Хозяин открыл рот от удивления. Ни один человек, а этот московский хмырь всего лишь майор, не посмел бы разговаривать с ним в таком тоне. Анатолий Васильевич поднялся на ноги, чувствуя слабость в коленях.
— Я попросил бы вас не забываться…
— Пошел в задницу, — Азаров бросил на стол наручники и скомандовал. — Я тебя забираю с собой. Надевай. Живо.
— Но вы же обещали, — промямлил хозяин. — Дали слово офицера. Ваше слово — гранит. Вы порвали постановление.
— Не беда, — зло усмехнулся Азаров. — У меня еще одна бумажка в запасе. Подписанная тем же судьей. Прочитай и распишись.
— Но как же так…
— Сам во всем виноват, урод. Легче обезьяну трахнуть, чем с тобой поговорить. В жопу тебя.
Он бросил на стол еще одно постановление и вложил в ладонь хозяина ручку.
— В таком случае… Я не стану ничего подписывать.
Азаров выпучил глаза, будто Ефимов оскорбил его последними словами, распахнул дверь, позвал из коридора двух дюжих оперов, которых привез из Москвы. И запер дверь на ключ.

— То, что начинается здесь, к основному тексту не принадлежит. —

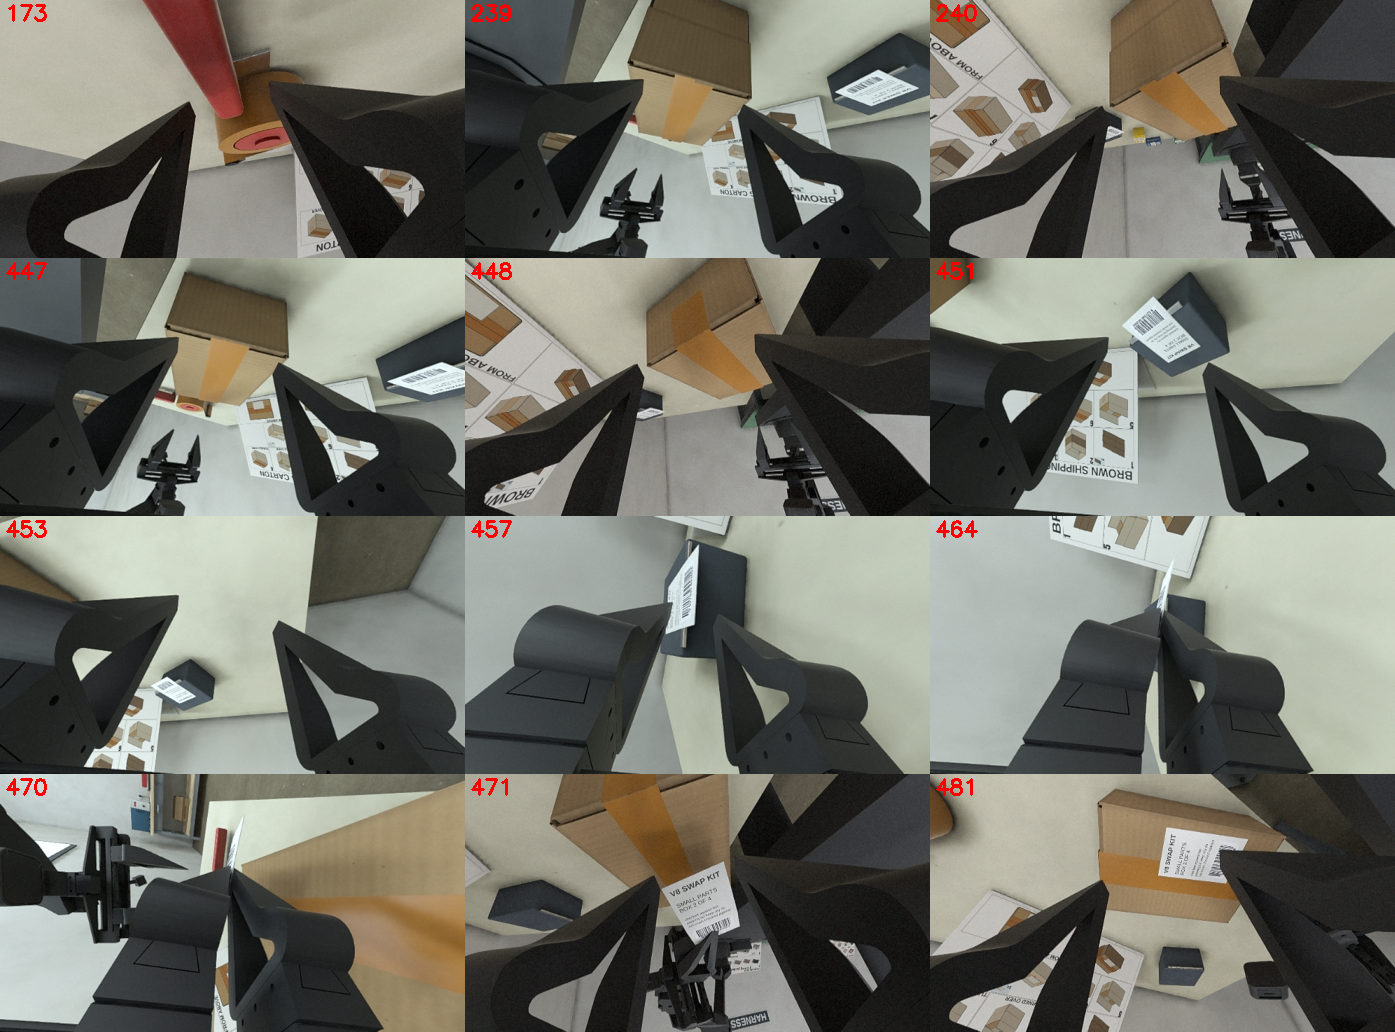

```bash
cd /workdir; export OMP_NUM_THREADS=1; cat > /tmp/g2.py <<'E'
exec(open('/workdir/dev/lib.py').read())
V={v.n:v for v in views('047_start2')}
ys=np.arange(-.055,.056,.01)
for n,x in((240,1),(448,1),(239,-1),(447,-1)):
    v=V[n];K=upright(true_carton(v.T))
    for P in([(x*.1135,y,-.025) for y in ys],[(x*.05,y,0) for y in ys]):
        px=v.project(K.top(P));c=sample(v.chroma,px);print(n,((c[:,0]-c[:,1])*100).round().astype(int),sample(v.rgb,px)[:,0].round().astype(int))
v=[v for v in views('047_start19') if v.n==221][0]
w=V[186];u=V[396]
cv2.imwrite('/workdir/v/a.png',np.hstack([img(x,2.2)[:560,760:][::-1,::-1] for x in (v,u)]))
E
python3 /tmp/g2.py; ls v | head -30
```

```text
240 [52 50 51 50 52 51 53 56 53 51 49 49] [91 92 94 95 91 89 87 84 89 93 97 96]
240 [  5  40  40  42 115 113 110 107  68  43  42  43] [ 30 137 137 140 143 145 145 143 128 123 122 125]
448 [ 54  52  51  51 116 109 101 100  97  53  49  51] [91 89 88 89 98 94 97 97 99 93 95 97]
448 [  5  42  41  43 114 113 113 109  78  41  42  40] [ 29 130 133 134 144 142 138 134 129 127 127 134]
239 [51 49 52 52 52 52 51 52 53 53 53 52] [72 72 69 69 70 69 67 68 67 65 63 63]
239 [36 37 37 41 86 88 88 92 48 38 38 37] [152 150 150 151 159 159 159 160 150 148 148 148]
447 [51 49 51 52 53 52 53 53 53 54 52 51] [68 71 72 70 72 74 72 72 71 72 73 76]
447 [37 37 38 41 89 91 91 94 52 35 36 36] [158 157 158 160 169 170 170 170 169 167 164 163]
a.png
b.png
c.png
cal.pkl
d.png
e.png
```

— Я тут жопу рву, стараюсь дело раскрутить, — заявил Азаров, показывая пальцем на хозяина, — а этот гребаный придурок выгораживает убийц. Сраная задница, вот ты кто. Это у вас наследственное? Отвечай, я задал вопрос.
— Что наследственное?
— Твой отец был дегенератом? И мать тоже?
— Слушайте вы, майор… Как вас там, — щеки хозяина пошли багровыми пятнами, будто ему надавали пощечин. — Я полковник, я старше вас лет на двадцать. И не стану продолжать разговор в подобном хамском тоне. Вы от меня больше ни слова не услышите. Прямо сейчас я напишу жалобу прокурору по надзору. И меня никто не остановит.
— Он убийц выгораживает? — один из оперов скинув пиджак, скомкав, швырнул его на широкий подоконник. Оставшись в майке с короткими рукавами, он, играя бицепсами, шагнул к хозяину. — Он что ли? Этот гад? Эта мразь?
Азаров подал голос:
— Парни, поговорите с ним. А я пока перекушу. С утра не жравши.
Ефимов прекрасно понимал, что действия следователя и его подручных это плохо срежиссированный и фальшиво исполненный спектакль. Его хотят просто припугнуть, морально сломать. Когда-то в молодые годы, он не раз присутствовал на допросах с пристрастием, знал их технологию. «Все это ерунда, — сказал себе Ефимов. — Я вытерплю побои, пусть куражатся. Так даже лучше. Пусть на моем теле останутся гематомы и ссадины. И прекрасно… Только себе хуже сделают, себя же в землю зароют. Потом под суд пойдут».
Но легче от этих мыслей не стало.
Опер занес кулак, будто хотел приложить хозяина по лицу, Ефимов поднял руки, чтобы защититься. Но в ту же секунду на него налетел второй опер, поставив заднюю подножку, толкнул в грудь, сбил с ног. Болевым приемом вывернул руку за спину, сжал кисть до хруста.